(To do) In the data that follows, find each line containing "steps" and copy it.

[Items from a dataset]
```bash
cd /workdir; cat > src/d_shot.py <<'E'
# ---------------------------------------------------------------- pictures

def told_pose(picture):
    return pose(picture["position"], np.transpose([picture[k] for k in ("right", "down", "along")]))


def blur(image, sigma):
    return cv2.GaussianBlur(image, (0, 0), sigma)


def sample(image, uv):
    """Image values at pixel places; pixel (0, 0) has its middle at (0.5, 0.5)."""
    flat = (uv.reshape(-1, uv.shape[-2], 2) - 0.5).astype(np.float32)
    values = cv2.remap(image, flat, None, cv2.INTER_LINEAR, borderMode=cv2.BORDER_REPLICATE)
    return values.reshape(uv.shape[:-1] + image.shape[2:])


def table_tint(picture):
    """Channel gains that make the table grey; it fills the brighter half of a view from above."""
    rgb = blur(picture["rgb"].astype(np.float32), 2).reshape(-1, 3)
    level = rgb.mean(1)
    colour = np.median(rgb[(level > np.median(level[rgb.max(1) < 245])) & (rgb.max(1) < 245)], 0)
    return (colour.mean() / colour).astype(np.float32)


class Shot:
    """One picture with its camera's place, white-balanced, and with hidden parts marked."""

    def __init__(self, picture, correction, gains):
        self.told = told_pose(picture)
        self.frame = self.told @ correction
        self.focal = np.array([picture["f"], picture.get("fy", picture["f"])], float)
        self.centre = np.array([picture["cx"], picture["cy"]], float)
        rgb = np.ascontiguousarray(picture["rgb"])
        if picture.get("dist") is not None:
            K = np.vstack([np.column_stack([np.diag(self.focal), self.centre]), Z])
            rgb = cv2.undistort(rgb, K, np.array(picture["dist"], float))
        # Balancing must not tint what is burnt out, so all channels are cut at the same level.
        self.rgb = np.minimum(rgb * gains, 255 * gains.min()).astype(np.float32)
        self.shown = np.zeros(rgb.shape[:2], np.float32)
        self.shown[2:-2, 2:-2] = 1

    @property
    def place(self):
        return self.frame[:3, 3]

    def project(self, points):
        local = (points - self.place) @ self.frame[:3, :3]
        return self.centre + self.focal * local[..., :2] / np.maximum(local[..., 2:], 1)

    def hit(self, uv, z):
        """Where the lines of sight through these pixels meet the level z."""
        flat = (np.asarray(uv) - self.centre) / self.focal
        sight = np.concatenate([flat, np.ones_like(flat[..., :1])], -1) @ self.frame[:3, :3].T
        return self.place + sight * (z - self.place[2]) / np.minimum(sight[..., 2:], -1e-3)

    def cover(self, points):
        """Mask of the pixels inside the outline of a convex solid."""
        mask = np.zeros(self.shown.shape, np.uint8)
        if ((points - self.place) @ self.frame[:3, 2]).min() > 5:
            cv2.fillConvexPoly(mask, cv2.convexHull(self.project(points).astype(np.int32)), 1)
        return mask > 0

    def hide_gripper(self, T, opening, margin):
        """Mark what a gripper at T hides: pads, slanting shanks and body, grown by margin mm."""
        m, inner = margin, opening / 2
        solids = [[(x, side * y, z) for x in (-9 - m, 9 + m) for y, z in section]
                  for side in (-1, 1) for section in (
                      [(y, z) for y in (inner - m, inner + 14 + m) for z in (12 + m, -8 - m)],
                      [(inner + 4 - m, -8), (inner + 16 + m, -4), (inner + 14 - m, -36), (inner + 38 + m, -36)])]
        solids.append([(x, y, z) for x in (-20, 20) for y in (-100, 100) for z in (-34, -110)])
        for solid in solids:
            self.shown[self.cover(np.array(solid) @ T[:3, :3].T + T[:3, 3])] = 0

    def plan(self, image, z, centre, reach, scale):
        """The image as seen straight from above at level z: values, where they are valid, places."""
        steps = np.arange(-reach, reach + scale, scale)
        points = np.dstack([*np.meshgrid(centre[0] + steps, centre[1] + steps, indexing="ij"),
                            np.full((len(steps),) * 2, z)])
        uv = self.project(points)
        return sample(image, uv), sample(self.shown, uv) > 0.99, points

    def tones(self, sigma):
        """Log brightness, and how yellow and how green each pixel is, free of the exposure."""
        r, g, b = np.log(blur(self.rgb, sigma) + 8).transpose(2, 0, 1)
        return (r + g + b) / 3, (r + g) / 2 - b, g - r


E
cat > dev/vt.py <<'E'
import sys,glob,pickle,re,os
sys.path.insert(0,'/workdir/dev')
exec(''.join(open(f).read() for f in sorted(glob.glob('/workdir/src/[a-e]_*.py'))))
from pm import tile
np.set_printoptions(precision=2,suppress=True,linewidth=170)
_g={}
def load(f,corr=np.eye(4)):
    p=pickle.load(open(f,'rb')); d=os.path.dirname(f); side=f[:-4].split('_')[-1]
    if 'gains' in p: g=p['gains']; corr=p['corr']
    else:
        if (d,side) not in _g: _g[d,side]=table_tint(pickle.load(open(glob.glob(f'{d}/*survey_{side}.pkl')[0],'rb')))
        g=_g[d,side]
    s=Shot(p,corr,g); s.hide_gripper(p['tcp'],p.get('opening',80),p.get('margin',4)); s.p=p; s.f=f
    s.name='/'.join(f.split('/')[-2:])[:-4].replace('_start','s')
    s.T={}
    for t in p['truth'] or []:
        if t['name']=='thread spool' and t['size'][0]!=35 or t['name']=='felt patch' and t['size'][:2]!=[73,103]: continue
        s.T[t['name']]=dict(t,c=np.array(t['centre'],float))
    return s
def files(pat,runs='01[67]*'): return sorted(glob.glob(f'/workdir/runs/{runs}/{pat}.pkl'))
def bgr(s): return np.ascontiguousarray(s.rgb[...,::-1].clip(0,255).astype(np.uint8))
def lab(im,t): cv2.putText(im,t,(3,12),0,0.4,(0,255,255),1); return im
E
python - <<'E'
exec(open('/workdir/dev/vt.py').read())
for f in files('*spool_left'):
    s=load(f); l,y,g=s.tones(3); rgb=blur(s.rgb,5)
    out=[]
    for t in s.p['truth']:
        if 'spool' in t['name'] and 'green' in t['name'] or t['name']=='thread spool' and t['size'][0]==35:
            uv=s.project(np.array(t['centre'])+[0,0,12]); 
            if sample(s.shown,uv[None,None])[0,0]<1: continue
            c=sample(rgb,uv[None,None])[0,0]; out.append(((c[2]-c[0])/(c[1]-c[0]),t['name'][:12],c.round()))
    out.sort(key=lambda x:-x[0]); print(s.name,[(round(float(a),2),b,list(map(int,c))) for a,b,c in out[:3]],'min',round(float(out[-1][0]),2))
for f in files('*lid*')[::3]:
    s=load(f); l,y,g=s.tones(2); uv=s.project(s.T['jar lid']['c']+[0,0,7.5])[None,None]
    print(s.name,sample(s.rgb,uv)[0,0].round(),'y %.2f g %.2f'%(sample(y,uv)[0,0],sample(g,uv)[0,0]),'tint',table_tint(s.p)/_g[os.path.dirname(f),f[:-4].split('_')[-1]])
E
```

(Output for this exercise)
        steps = np.arange(-reach, reach + scale, scale)
        points = np.dstack([*np.meshgrid(centre[0] + steps, centre[1] + steps, indexing="ij"),
                            np.full((len(steps),) * 2, z)])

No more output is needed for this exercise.